Solar overall water-splitting by a spin-hybrid all-organic semiconductor

Abstract

Abstract Direct solar-to-hydrogen (STH) conversion from pure water using all-organic heterogeneous catalysts remains elusive. The challenges are twofold: (i) full-band low-frequent photons in the solar spectrum cannot be harnessed into a unified S1 excited state for water-splitting based on the common Kasha-allowed S0→S1 excitation; (ii) the H+→H2 evolution suffers the high overpotential on pristine organic surfaces. Here, we report an organic molecular crystal nanobelt through the self-assembly of spin-one open-shell perylene diimide diradical anions (:PDI2−) and their tautomeric spin-zero closed-shell quinoid isomers (PDI2−). The self-assembled :PDI2−/PDI2− crystal nanobelt alters the spin-dependent excitation evolution, leading to spin-allowed S0S1→1(TT)→T1 + T1 singlet fission under visible-light (420 nm ~ 700 nm) and a spin-forbidden S0→T1 transition under NIR (700 nm ~ 1100 nm) within spin-hybrid chromophores.
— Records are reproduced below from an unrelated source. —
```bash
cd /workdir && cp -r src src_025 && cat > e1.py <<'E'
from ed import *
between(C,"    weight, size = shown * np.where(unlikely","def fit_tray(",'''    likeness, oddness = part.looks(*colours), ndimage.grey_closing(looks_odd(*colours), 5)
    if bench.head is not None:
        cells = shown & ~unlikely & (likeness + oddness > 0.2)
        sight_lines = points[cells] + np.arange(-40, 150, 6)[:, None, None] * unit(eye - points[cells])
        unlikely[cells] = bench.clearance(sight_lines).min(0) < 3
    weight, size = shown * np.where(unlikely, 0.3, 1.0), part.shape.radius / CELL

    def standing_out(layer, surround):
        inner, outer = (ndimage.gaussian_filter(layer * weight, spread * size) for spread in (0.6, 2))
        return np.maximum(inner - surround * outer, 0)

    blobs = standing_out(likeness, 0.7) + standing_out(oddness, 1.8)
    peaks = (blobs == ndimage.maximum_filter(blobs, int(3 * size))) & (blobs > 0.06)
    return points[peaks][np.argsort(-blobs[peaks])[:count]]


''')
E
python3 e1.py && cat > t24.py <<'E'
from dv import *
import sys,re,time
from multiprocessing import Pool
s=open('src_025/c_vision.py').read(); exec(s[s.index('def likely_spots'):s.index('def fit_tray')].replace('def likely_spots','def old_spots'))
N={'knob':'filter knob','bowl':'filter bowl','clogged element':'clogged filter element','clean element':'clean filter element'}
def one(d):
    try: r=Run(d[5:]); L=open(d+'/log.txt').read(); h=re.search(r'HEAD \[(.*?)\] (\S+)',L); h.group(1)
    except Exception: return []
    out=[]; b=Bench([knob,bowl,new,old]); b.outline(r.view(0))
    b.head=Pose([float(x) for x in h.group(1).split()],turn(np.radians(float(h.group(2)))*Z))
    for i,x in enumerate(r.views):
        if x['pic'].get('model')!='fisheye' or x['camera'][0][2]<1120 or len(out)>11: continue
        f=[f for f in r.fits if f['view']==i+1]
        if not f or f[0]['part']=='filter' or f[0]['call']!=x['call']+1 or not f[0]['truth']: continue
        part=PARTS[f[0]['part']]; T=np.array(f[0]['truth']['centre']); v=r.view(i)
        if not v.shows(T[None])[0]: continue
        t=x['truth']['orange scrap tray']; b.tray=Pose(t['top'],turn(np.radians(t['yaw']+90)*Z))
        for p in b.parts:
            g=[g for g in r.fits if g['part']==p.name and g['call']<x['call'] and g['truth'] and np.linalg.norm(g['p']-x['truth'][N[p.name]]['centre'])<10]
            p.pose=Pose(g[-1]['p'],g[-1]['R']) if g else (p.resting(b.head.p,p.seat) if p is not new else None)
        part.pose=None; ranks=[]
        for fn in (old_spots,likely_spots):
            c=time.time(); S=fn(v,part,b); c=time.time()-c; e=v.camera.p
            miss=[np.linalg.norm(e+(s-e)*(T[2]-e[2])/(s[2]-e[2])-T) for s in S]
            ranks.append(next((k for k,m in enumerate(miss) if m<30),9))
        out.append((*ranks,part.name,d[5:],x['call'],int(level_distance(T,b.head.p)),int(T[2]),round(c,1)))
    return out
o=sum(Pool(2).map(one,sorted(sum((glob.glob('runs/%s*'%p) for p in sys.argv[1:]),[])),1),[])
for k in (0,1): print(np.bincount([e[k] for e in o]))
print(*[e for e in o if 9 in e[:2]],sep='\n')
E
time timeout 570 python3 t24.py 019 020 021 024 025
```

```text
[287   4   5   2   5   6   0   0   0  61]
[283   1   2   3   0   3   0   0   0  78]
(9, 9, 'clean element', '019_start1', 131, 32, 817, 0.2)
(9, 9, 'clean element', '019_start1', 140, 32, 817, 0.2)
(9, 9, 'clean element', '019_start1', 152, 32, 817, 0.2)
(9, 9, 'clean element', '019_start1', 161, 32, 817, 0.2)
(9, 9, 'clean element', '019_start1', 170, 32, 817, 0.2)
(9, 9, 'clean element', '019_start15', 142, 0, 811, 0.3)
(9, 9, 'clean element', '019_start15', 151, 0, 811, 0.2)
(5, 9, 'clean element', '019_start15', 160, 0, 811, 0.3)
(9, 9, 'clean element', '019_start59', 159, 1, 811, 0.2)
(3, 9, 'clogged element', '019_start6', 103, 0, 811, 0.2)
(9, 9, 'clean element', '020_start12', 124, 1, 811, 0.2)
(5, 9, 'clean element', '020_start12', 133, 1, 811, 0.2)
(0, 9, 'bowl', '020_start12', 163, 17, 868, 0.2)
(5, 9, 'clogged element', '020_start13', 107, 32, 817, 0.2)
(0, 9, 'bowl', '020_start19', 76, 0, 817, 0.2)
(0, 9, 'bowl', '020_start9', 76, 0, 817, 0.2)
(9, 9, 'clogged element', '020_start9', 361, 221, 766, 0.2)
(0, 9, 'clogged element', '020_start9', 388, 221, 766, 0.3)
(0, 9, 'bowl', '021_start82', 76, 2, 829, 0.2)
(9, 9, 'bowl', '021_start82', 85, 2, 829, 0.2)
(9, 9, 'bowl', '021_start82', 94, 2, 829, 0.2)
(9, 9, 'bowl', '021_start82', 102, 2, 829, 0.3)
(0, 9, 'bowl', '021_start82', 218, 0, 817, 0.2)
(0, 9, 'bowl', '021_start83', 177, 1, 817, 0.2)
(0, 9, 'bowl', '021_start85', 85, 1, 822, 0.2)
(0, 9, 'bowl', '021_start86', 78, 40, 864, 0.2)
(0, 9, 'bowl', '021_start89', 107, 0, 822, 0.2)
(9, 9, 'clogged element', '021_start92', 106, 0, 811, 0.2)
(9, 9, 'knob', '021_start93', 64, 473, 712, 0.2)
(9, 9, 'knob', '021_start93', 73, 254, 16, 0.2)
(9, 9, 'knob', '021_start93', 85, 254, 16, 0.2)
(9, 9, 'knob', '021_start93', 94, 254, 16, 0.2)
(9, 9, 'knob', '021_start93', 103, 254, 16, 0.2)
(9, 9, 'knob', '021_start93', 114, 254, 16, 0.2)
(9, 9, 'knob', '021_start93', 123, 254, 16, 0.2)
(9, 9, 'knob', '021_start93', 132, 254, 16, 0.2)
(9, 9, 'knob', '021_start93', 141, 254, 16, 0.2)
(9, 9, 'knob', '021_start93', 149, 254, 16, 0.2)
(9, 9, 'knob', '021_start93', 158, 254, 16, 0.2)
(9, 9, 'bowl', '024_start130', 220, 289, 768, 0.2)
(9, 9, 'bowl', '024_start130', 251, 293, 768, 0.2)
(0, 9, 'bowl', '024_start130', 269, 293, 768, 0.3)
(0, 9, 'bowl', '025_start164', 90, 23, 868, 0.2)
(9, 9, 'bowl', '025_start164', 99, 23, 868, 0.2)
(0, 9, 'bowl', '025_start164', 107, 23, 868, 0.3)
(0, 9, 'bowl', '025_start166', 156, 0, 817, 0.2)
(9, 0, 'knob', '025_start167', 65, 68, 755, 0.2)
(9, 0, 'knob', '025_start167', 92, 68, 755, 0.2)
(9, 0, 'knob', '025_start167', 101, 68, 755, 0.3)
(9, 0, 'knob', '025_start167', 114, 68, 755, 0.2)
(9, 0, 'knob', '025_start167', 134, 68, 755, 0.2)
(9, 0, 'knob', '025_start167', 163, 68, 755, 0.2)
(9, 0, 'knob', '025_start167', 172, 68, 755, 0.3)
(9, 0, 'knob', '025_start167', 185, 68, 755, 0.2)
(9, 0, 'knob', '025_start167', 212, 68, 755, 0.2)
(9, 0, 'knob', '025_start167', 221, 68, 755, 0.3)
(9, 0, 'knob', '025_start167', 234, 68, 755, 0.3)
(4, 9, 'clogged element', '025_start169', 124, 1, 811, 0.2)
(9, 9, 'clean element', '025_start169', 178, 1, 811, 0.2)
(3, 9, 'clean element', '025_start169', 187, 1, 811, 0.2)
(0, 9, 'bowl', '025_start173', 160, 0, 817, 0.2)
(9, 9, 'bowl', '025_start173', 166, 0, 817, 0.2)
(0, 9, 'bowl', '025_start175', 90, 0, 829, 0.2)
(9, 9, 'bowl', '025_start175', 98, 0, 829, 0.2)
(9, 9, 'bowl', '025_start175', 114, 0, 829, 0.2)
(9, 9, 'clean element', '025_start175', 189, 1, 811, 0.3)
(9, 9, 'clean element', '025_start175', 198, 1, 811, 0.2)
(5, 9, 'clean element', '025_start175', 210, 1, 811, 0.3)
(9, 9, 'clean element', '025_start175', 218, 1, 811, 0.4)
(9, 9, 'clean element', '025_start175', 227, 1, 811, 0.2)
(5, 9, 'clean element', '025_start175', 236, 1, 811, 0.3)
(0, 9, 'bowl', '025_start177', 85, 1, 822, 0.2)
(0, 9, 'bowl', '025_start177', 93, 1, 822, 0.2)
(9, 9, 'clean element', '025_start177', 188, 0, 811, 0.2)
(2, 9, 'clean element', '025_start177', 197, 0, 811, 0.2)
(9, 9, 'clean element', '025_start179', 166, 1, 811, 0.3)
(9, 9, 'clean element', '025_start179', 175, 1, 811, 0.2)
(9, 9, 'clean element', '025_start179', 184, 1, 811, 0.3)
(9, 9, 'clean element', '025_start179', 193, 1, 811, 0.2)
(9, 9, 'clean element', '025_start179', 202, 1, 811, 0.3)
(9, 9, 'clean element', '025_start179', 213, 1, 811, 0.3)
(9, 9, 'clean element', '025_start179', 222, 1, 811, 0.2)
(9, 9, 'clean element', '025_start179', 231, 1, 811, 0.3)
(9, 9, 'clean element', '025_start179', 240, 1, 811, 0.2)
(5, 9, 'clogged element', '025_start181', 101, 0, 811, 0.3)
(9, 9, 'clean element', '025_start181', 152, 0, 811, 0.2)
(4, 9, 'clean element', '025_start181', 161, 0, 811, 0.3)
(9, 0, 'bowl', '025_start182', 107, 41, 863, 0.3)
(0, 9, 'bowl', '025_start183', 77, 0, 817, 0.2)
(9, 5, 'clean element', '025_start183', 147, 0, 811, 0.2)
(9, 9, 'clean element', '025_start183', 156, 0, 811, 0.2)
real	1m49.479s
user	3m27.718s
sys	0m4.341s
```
With a triplet-triplet annihilation upconversion, a newly formed S1 excited state on the diradical-quinoid hybrid induces the H+ reduction through a favorable hydrophilic diradical-mediated electron transfer, which enables simultaneous H2 and O2 production from pure water with an average apparent quantum yield over 1.5% under the visible-to-NIR solar spectrum.